Внизу завозились, послышались стоны вперемешку с ругательствами. Отступив, я задел раненой рукой дверной косяк — от боли перед глазами вспыхнуло, свернулось в воронку, померкло и вновь начало проясняться — кто-то поддерживал меня, стоя почти вплотную. Туман рассеивался вместе с отступающей болью, я увидел перед собой лицо подставившего мне плечо человека — безучастное, бледное, с расширенными, будто стеклянными зрачками. На высокий лоб падали спутанные, слипшиеся от крови волосы, изорванный зеленый плащ тоже был перепачкан ею, продолжавшей сочиться из-под наспех наложенной на руку повязки. Наши взгляды скрестились всего на миг. Я опёрся здоровым плечом о стену, а Робин Добрый Малый двинулся дальше — во двор, где на фоне белесого неба виднелась приготовленная для него виселица. За ним медленно шли, болезненно щурясь на свет, разбойники, которым предстояло разделить участь своего предводителя.
Я вышел следом. Лучи показавшегося из-за деревьев солнца резали глаза, меня снова замутило. Робин Добрый Малый стоял, неотрывно глядя куда-то поверх листвы, а я, чтобы отвлечься от дурноты, разглядывал его лицо — узкое, с острыми, лишёнными правильности чертами, но обладавшее чем-то, надолго оставляющим его в памяти. Он выглядел равнодушным, слишком равнодушным, и я внезапно понял, что это спокойствие — напускное. Я видел его глаза — под тщательно сохраняемым безразличием с каждым мгновением росло напряжение, еще немного, и в них заплещется паника. Мне стало не по себе. Глупо, но сейчас я молил Бога, чтобы он выдержал.
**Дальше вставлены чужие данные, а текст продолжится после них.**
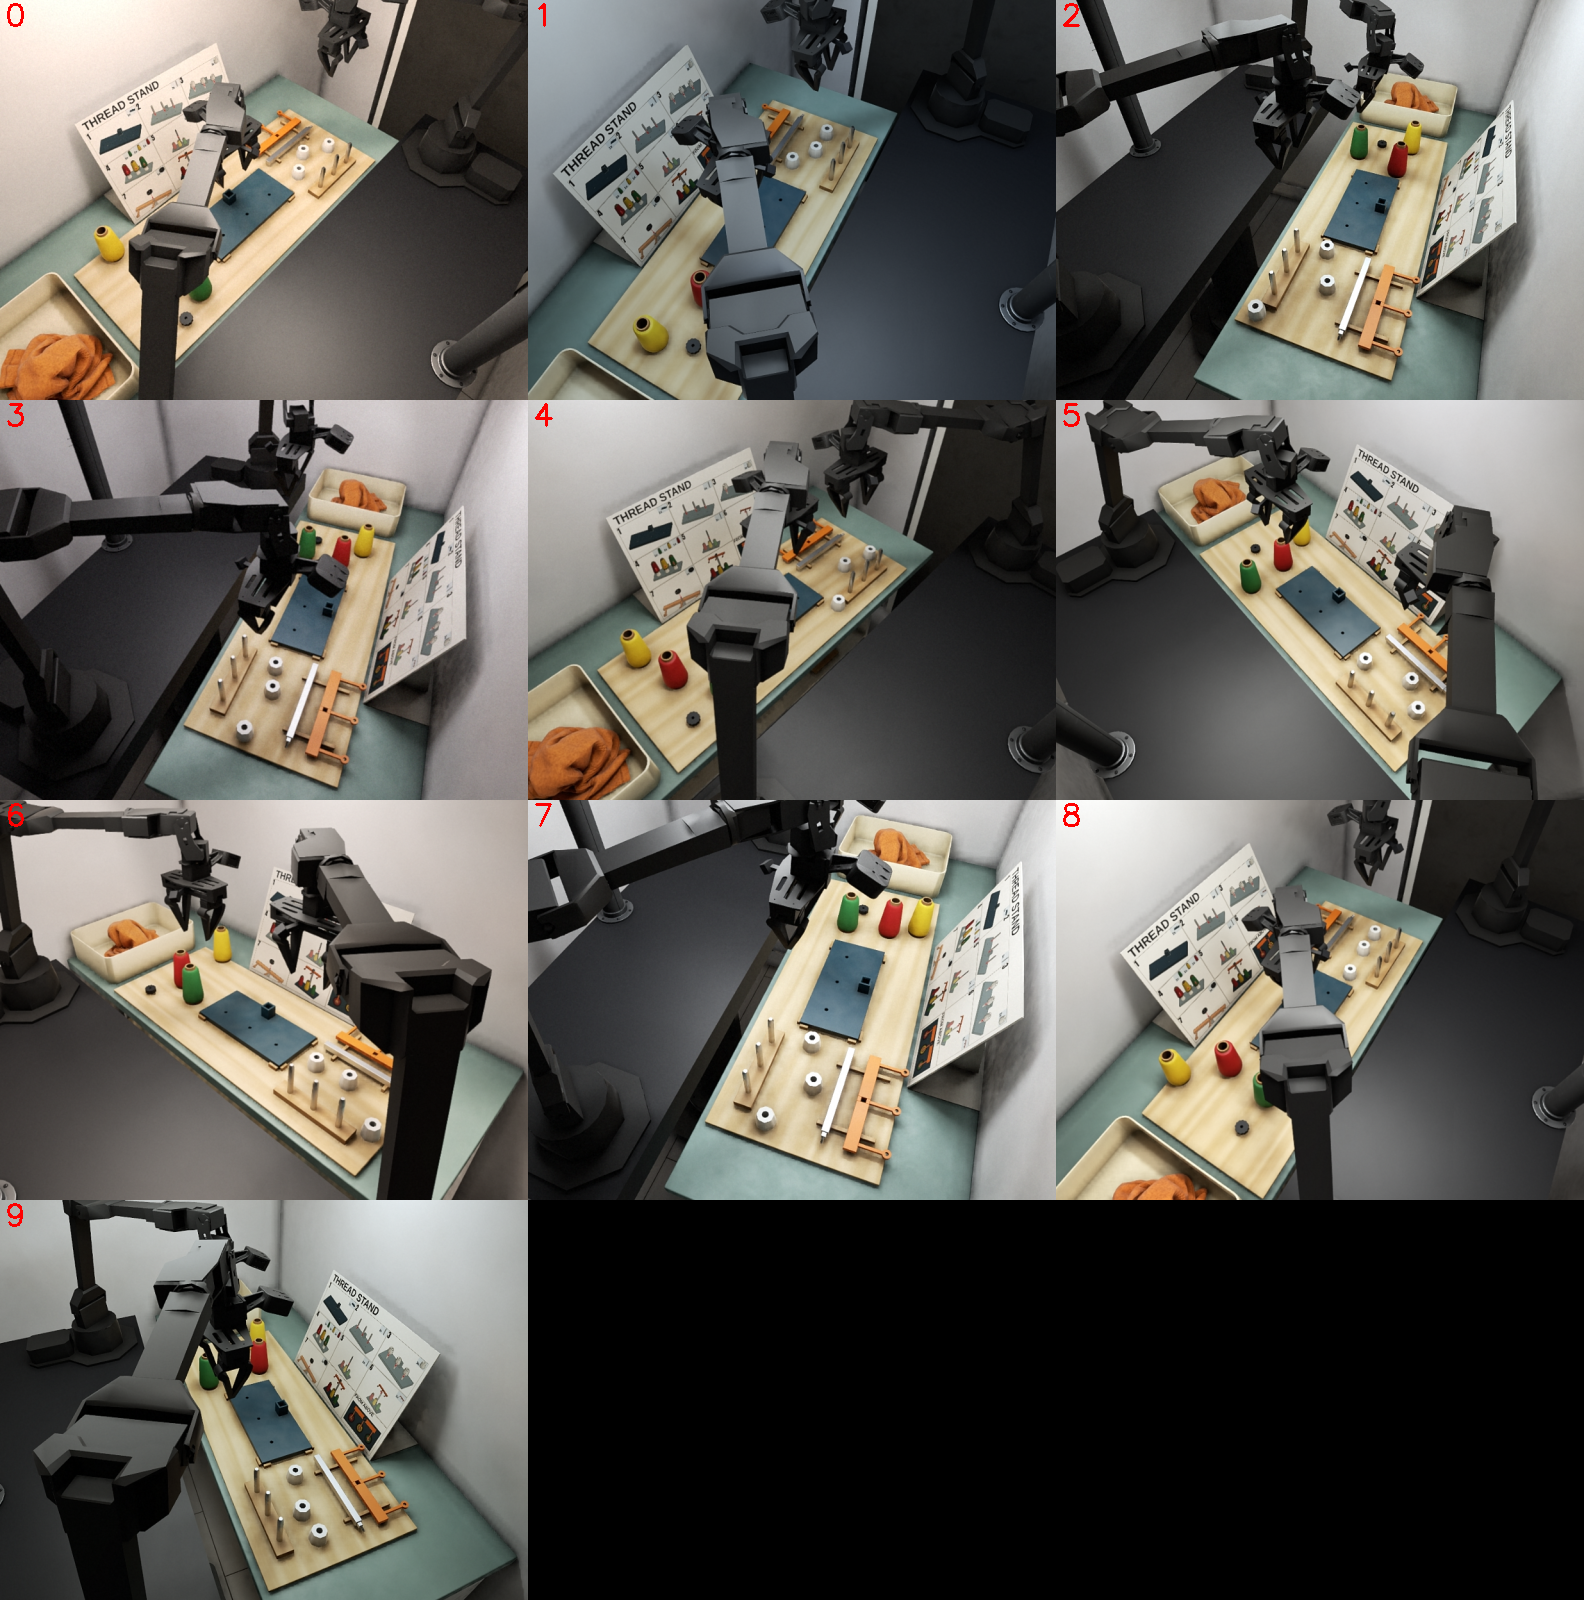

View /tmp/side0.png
Наконец палач подтолкнул его к виселице, набросил на шею петлю, и я невольно опустил глаза. Почему-то именно его лица я не хотел видеть изуродованным удушьем. Сухое скольжение веревки по дереву, скрип перекладины, звук, похожий на короткий всхлип. Сверху в намокшую от росы пыль упала, разбившись на мелкие брызги, тяжелая красная капля.
Казнь продолжалась, виселицы скрипели под новыми телами, но у меня внутри словно оборвалась до предела натянутая нить, тошнота отпустила, солнечные лучи уже не казались невыносимо слепящими. Главное было сделано, и теперь я чувствовал почти облегчение.
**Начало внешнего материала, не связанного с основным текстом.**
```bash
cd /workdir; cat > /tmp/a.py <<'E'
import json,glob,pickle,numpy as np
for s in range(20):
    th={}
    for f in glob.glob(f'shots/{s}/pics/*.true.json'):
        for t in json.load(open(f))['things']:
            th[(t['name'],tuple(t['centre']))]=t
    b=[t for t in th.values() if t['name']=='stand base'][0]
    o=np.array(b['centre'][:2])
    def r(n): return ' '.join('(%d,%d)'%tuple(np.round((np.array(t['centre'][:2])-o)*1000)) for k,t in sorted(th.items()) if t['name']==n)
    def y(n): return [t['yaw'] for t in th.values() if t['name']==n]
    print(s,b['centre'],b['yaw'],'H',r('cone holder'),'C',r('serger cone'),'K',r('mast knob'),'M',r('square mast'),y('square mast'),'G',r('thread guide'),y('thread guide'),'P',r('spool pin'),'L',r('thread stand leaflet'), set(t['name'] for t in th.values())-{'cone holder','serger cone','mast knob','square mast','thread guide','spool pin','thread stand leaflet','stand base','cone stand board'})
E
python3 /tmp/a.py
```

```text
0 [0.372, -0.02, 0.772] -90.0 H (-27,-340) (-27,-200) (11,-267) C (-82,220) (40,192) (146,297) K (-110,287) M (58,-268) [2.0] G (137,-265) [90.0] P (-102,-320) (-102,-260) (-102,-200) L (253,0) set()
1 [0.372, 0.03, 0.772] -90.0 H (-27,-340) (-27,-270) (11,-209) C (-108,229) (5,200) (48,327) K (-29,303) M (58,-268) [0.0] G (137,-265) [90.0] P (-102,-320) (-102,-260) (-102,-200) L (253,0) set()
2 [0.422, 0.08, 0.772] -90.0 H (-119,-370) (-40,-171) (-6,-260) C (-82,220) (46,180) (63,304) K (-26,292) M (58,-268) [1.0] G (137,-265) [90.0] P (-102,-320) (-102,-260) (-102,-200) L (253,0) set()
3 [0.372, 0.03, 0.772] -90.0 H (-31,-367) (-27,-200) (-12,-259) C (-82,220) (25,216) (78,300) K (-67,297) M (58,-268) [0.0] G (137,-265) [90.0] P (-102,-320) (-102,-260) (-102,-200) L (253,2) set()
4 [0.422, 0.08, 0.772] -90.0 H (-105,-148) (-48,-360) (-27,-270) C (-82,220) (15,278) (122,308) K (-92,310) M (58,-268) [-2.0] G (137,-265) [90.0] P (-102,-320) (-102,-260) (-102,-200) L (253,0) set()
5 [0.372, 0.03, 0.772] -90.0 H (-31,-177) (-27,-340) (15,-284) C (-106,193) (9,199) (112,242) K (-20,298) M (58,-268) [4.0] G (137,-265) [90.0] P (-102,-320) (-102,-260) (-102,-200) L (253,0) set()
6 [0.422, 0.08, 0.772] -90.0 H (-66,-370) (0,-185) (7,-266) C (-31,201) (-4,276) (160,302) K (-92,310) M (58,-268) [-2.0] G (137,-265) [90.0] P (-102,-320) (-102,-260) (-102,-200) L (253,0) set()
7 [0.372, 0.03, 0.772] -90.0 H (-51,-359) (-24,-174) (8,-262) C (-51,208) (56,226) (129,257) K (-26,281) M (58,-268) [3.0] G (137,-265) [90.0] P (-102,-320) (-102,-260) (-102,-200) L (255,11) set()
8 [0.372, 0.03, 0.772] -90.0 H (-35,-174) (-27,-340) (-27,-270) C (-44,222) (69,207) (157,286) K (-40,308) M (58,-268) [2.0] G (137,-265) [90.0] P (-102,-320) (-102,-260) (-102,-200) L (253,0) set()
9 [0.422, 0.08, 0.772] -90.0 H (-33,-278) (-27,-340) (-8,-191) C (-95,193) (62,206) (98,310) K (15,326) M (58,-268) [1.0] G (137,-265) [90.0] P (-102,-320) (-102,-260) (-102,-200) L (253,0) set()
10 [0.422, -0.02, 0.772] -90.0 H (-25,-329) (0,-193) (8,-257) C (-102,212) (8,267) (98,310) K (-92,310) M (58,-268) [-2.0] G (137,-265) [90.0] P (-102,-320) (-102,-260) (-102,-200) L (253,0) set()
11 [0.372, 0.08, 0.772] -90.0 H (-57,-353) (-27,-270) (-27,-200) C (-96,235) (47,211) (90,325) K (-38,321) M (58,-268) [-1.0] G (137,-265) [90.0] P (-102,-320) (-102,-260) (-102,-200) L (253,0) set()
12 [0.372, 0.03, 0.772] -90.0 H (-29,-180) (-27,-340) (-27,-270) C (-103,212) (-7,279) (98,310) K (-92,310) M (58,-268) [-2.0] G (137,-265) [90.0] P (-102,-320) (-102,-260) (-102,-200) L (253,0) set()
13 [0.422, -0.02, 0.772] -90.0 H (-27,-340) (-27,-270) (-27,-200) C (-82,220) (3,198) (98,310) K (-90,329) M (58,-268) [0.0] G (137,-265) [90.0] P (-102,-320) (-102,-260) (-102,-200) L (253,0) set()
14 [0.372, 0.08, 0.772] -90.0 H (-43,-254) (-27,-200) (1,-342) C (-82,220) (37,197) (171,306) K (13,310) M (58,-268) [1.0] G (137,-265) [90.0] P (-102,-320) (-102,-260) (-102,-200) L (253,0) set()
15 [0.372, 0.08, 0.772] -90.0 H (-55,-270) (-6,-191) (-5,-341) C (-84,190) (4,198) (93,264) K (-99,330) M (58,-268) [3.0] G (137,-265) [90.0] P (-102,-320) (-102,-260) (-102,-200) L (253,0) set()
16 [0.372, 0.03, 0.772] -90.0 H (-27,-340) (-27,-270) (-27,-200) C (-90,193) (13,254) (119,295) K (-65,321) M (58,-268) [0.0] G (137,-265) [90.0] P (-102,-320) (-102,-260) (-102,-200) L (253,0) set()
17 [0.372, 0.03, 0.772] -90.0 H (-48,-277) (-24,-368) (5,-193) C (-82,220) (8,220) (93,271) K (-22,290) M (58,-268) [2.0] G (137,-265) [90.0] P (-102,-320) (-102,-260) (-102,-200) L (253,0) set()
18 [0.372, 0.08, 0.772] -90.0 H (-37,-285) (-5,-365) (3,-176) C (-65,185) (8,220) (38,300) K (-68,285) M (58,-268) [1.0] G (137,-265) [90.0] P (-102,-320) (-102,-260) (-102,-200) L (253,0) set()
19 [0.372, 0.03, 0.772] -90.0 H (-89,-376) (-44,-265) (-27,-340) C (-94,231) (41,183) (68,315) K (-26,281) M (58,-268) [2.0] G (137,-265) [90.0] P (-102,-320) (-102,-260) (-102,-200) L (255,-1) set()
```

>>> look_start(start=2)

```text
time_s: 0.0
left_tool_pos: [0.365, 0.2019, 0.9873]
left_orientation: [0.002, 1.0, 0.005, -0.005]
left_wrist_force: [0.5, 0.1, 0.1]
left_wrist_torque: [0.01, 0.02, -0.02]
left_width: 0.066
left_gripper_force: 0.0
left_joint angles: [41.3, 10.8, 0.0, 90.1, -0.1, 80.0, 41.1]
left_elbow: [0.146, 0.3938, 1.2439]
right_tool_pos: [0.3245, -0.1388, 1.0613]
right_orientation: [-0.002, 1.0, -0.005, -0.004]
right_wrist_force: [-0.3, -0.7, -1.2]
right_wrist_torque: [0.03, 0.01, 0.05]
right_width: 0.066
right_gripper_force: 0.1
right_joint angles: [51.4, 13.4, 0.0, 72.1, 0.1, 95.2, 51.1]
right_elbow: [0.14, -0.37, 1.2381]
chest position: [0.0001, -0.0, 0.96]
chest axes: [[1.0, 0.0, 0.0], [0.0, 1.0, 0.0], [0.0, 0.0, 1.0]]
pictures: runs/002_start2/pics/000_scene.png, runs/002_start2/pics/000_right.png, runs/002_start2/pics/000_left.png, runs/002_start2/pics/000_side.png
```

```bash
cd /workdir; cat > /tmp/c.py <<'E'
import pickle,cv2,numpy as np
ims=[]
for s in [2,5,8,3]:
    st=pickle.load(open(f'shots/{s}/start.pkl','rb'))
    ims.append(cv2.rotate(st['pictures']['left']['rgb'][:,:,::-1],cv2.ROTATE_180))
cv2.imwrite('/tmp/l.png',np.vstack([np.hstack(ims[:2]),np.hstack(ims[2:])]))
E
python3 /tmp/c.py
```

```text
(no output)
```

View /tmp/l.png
Я взглянул на продолжавшую саднить руку, и меня невольно передёрнуло: там, где на повязке выступила моя кровь, виднелся другой кровавый след, оставленный прикосновением Робина. В глубине души зашевелился дремучий, почти детский страх пополам с отвращением — тело этого человека сейчас остывает в петле, а его кровь продолжает смешиваться с моей собственной... Прав был Гисборн — все в этот день шло не так. Я оглянулся — на фоне пронизанной солнцем листвы тела повешенных выделялись уродливыми черными силуэтами. Черт бы их всех побрал.
И все же несколько часов в седле я выдержал, позволив себе слабость лишь когда добрался до замка.